Yeah, in real life, the wild man bachelor is tamed when he weds and succumbs to civilization by his gentle spouse. Caveman becomes Gentleman. Gotta love it!

The story was first brought to life in the eighteenth century, written in 1740 by Gabrielle-Suzanne Barbot de Villeneuve, and published in The Young American and Marine Tales. It was later rewritten, abridged and published by Jeanne-Marie LaPrince de Beaumont in 1756 in a book called Children's Collections.  The original story has been changed and morphed into various adaptations in recent years.

Basically, the beast is actually a handsome prince, cursed to take the shape of a beast for some transgression. Tradition holds that it is because he was cruel to an old woman who was actually a witch. His punishment is that he must bear the shape of a beast until someone can love him and set him free of the curse.

There is a merchant in the story, with a lovely daughter. The merchant loses his way one night during a storm, and takes refuge in a palace. He picks a rose, and is cursed by the beast to be imprisoned forever for trespassing. The beautiful daughter offers to take her father's place as the beast's prisoner. So, the story is set up for beauty to tame the beast. You know the story, classic, they gradually fall in love, and the beast is freed from his curse.

In 1991, Disney remade the tale into a cartoon movie. I bought it for my kids for Christmas that year. This version is a musical, and it was stunning, beautiful, incomparable, so far above any other rendition--until now. The 1991 Disney version sort of the gold standard for any true Beauty and the Beast Fans.

In March of 2017, the world was given a new version, a live action version with actors instead of carton characters.  Emma Watson of Harry Potter fame is Belle, and she executes her role superbly. I was impressed. She brings Belle to life with exceptional skill. Dan Stevens plays an impressive Beast. His British accent and his voice are charming, but the makeup he had to endure to become the Beast is also worthy of an Oscar nomination.

The musical big screen version is the same as the 1991 version, pretty much word for word. Yes, I know this because it was watched obsessively in my house when my kids were little, so I pretty much have the musical version burned into my memory.

The sets are stunning, and the castle is truly a masterpiece. I loved the Gothic feel of the castle. The Castle and land surrounding it seems to be frozen in winter, while in the outside world, it's June.

To retrace my steps back to the plot, Beauty (Belle), agrees to take her father's place as the Beast's prisoner. At first the Beast is very harsh with  her, but his staff treat her well and coax the Beast into being nicer to her. The staff has been enchanted with him, and all have been changed into objects that signify what their role was in Castle. Mrs. Potts is the housekeeper, and she becomes a teapot. The butler is changed into a clock, and the head footman into a candelabra, and so forth. They are cursed with the Beast so they have a vested interest in helping the Beast win her heart so they all can be free of the curse.

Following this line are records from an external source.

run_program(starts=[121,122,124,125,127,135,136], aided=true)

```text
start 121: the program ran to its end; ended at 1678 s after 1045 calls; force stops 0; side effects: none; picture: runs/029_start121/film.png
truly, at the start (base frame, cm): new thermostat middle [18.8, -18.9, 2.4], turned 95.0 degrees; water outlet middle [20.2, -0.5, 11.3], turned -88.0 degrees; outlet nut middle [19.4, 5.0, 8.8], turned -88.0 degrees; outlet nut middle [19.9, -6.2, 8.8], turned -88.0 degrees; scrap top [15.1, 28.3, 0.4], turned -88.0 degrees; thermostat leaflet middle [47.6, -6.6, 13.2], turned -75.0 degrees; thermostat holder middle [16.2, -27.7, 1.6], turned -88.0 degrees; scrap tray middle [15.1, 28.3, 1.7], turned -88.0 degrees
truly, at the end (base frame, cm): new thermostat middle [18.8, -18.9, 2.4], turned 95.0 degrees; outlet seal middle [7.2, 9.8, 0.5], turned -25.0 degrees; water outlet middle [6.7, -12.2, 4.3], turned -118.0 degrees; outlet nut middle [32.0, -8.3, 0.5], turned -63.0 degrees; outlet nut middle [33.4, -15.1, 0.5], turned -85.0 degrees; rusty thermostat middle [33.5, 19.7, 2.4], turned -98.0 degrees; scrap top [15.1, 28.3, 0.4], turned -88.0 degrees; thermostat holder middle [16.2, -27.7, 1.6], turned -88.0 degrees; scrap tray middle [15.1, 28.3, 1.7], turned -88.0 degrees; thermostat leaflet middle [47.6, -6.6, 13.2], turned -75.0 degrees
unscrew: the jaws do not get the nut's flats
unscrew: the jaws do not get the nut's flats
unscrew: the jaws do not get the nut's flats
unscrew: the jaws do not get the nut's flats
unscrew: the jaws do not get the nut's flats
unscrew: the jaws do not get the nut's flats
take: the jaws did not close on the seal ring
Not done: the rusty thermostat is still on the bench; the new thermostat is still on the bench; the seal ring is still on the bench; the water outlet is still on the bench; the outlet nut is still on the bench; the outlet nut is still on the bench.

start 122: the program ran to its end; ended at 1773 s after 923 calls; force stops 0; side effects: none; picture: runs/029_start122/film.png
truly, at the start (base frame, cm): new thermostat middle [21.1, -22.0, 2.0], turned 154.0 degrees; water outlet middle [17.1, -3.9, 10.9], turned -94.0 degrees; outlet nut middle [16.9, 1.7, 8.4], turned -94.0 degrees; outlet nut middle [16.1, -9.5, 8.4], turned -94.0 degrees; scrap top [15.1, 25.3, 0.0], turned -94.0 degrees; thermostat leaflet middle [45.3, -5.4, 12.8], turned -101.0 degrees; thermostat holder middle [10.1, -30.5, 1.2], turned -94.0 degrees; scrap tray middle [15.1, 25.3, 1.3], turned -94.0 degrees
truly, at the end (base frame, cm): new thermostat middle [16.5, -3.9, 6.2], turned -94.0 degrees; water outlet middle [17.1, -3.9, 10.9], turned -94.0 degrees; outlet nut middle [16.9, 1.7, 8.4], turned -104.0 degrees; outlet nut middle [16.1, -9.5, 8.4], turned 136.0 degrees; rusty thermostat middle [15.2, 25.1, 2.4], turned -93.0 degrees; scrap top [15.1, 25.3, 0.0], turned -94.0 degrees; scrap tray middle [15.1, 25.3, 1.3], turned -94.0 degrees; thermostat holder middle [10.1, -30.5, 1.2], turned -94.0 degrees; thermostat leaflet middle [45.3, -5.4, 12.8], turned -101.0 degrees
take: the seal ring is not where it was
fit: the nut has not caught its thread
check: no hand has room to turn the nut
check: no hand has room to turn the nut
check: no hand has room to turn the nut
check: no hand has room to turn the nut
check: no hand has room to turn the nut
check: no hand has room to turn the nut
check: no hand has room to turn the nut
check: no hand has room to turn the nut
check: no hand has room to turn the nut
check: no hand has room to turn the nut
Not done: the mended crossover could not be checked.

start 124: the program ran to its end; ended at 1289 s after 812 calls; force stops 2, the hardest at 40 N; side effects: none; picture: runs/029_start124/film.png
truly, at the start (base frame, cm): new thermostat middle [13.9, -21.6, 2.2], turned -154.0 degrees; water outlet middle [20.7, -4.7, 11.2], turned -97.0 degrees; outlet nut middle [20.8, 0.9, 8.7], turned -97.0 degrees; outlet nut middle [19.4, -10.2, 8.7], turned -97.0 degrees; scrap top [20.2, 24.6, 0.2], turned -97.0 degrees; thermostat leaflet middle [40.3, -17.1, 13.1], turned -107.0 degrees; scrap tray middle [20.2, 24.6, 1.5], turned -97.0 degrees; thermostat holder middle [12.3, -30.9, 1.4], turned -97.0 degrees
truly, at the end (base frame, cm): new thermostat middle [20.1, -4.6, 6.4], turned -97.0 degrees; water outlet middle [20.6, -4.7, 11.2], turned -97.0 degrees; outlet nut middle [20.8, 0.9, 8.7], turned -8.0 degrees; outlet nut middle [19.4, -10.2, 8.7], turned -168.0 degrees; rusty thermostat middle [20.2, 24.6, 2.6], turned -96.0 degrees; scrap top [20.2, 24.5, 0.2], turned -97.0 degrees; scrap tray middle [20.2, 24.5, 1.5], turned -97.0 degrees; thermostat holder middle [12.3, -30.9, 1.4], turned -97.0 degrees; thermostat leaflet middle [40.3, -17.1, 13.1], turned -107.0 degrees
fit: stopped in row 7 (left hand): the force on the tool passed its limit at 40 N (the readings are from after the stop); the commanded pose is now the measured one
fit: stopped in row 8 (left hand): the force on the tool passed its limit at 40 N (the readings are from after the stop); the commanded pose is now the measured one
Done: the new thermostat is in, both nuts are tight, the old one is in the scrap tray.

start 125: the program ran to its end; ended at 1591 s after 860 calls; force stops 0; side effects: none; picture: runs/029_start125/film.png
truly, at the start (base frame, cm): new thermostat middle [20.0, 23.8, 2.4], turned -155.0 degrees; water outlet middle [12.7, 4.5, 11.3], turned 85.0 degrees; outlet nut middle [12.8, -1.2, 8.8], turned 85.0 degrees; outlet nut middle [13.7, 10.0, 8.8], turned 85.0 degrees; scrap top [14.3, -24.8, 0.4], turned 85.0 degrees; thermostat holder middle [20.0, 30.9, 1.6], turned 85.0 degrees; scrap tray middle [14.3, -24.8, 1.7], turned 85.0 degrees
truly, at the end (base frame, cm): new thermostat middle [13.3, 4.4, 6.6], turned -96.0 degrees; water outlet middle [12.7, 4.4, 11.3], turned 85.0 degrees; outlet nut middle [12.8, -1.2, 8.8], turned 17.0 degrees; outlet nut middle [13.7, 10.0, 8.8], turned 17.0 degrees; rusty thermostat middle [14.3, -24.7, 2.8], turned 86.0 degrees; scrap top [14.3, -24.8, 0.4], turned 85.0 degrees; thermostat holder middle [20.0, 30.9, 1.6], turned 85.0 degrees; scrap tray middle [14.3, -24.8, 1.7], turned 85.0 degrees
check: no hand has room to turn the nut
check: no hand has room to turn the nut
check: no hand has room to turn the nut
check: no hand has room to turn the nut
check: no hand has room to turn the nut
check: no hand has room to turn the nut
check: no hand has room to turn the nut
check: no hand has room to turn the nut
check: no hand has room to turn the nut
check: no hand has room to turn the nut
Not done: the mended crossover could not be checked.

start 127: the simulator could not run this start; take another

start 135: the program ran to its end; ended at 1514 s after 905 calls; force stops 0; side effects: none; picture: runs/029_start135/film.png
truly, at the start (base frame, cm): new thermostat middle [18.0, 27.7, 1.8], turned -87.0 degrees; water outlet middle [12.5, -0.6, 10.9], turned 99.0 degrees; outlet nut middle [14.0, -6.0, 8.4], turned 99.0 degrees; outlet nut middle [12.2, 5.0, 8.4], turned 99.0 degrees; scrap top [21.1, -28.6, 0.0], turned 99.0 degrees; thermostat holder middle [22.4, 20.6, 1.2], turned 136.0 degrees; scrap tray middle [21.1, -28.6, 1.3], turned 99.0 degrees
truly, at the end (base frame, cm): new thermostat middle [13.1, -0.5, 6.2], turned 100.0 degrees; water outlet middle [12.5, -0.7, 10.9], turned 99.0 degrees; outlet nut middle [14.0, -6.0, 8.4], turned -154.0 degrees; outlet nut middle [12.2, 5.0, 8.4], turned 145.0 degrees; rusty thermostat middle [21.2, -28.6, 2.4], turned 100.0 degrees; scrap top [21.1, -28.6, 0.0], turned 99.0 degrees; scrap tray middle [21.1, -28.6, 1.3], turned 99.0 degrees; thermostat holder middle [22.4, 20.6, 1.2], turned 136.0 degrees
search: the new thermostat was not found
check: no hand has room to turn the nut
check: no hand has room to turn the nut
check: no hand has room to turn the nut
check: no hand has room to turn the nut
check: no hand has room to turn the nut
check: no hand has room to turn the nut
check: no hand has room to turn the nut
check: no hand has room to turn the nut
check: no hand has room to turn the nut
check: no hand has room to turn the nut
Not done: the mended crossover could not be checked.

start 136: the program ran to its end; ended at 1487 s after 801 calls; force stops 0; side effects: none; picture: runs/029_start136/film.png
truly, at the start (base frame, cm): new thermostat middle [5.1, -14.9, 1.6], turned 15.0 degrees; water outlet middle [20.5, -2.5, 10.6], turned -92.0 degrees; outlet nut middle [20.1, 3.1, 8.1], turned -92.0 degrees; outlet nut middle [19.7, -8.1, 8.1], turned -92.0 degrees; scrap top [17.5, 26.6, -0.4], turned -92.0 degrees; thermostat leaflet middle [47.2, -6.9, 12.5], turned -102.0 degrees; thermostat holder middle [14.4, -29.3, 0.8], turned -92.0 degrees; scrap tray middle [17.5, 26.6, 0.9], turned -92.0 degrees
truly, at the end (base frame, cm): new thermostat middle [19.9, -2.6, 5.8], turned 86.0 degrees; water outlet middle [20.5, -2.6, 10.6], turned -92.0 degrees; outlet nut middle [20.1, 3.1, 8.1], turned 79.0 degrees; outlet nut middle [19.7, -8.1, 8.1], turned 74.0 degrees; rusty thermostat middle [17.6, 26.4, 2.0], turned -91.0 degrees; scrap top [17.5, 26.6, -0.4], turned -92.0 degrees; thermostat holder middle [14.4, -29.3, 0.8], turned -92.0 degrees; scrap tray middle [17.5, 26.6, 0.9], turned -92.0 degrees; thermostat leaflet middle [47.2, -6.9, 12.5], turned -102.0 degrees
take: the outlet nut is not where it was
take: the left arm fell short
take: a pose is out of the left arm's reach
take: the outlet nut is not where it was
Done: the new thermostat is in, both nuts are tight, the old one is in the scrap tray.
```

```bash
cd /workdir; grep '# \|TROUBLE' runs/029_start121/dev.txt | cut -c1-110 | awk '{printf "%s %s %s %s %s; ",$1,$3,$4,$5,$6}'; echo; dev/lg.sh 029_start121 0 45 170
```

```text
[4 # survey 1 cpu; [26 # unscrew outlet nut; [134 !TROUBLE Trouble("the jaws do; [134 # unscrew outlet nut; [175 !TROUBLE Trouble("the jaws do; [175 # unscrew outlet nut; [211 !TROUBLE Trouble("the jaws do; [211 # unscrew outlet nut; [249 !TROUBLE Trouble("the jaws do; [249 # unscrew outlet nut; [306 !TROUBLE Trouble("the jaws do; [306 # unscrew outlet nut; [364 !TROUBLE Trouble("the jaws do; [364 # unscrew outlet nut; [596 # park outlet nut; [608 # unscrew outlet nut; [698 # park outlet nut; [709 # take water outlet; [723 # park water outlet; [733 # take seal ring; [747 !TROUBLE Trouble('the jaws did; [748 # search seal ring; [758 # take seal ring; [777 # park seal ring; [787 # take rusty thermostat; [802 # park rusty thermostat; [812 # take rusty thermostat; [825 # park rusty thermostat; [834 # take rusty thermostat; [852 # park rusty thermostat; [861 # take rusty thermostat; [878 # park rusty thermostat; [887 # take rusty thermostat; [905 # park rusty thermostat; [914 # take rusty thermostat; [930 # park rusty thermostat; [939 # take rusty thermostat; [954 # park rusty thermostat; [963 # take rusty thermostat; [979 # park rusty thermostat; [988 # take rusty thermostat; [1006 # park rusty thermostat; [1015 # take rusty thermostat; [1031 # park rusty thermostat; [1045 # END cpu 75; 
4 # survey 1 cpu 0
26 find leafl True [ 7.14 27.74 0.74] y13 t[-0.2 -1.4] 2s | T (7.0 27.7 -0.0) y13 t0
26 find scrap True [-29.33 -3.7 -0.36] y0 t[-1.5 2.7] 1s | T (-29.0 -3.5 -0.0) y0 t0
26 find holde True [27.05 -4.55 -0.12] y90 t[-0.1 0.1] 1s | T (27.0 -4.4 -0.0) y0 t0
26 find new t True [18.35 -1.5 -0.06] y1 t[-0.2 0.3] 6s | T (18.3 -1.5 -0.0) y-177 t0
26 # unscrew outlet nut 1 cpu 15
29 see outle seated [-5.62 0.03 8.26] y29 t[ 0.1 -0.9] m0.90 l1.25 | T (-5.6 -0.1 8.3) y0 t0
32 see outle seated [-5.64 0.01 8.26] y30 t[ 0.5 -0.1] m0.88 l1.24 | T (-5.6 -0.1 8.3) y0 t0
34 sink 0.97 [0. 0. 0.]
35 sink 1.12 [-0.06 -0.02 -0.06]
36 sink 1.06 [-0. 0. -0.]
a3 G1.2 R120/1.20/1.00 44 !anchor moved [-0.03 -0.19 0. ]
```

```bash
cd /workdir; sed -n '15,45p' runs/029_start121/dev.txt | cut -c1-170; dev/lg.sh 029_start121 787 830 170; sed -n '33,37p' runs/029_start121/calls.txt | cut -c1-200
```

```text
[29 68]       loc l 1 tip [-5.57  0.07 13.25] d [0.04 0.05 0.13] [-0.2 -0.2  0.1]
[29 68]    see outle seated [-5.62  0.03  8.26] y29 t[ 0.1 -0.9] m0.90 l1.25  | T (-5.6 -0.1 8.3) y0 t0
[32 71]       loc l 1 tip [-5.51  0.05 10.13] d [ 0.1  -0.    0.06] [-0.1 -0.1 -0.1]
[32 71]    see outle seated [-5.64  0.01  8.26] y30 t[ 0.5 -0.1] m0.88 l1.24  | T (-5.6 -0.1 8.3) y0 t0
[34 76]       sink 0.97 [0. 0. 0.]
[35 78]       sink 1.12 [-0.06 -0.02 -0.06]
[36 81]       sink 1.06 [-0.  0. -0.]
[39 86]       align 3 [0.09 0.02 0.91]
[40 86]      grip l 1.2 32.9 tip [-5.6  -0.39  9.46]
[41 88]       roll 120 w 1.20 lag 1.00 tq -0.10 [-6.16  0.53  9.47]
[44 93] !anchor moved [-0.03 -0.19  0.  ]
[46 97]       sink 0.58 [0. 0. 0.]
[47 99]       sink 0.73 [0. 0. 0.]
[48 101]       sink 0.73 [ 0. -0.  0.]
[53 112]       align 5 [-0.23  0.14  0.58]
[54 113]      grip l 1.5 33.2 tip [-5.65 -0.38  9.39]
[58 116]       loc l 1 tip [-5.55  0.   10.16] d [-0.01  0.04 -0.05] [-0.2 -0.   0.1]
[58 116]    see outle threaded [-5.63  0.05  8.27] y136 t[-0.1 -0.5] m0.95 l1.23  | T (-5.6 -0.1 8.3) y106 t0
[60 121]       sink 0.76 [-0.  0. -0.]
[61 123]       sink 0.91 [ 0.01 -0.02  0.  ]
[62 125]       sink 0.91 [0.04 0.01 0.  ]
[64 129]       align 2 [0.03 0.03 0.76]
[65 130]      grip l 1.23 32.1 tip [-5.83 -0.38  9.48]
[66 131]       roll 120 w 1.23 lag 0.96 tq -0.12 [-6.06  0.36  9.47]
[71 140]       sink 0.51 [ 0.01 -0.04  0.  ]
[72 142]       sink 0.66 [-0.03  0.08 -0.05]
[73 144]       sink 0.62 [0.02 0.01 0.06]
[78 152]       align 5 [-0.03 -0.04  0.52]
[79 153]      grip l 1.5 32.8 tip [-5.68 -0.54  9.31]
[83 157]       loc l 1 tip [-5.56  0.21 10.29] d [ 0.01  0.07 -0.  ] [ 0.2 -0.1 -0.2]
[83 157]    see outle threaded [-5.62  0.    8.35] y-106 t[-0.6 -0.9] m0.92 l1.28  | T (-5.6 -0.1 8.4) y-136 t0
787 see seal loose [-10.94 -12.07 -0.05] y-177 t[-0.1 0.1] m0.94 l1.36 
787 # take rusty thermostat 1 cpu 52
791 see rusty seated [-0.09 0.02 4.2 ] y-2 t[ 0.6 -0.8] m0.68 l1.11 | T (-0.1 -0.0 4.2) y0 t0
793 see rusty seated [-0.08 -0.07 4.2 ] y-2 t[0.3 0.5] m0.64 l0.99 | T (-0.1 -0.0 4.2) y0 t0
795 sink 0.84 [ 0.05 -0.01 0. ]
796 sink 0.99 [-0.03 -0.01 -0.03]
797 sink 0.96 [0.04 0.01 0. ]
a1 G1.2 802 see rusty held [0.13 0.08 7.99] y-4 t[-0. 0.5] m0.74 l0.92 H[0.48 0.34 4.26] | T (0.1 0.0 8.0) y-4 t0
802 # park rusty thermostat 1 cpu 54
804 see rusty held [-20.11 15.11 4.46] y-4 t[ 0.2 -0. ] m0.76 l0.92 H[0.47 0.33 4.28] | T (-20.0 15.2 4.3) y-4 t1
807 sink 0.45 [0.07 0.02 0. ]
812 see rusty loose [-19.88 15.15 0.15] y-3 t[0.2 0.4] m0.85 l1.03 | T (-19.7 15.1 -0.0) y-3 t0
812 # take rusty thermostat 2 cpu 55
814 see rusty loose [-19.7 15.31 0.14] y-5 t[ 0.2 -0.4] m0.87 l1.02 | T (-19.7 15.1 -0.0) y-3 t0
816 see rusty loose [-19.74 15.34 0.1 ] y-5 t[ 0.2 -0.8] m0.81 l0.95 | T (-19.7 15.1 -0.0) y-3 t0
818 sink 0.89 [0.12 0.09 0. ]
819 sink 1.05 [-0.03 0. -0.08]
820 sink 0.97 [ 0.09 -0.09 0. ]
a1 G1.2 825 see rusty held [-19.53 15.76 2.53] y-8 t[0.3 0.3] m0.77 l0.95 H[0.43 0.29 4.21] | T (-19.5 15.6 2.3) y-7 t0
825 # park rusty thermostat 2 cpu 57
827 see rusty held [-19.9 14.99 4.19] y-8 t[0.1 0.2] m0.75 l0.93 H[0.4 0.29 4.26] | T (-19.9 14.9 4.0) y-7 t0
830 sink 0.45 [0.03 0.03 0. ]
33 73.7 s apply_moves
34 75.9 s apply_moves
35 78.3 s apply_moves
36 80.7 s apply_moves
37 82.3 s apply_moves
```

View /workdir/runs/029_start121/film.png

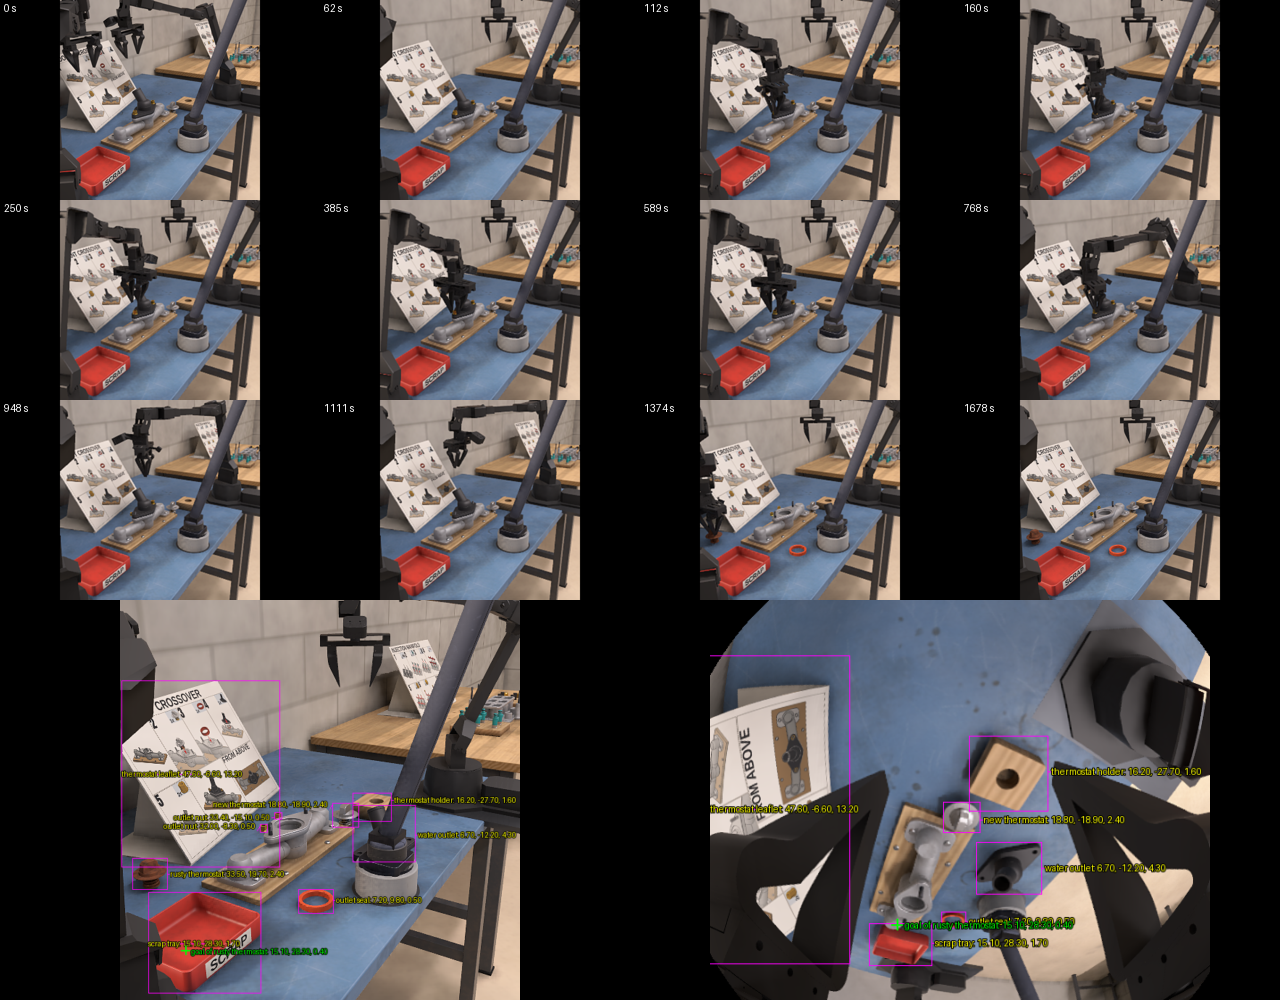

As a movie goer, I was impressed. This is one movie that you must see on the big screen. It's a classic fairytale. The director and producers did a wonderful job of bringing the story to life in a live action film.

When the Beast gives Belle the ultimate gift of his library as her own, I think we all swoon a little!

In Belle, Emma Watson's beauty is not the Razzle Dazzle Sparkly Hollywood kind, it's a refreshing natural woman kind of beauty. She's not showy, she's intelligent, brave as she faces the beast and confronts him to save her father, and she's a role model for young girls. Learning is good, reading is good, so is standing up for what you believe in! This is a heroine for little girls to root for.

Dan Stevens plays the Beast with grace and aplomb. He's known for his character in Downton Abbey, Matthew Crawley, and I believe he brings some of that grace into this role. At first the Beast is angry and cruel, but he can't keep it up for long. His humanity keeps slipping through. The Beast is an educated man, a well read man inside, and this love of literature between both Belle and the Beast is the thing that brings them together.

And this is the part of the story that is so fantastic. It's not Barbie and Ken, or The Kardashians!  It's the brainy, intelligent girl, the class nerd who doesn't fit into the crowd finding love and acceptance. It's Alex Dunphy of Modern Family finding romance and good fortune instead of her older sister, Haley. Yay Alex, and Yay Belle! Remember, the townspeople all think Belle is odd. She doesn't fit in because she likes to read so much, to learn, and she doesn't want to just marry Gaston and become a wife and mother. She wants more out of life. She's different then her peers, and yet, she's given the chance of a happily ever after.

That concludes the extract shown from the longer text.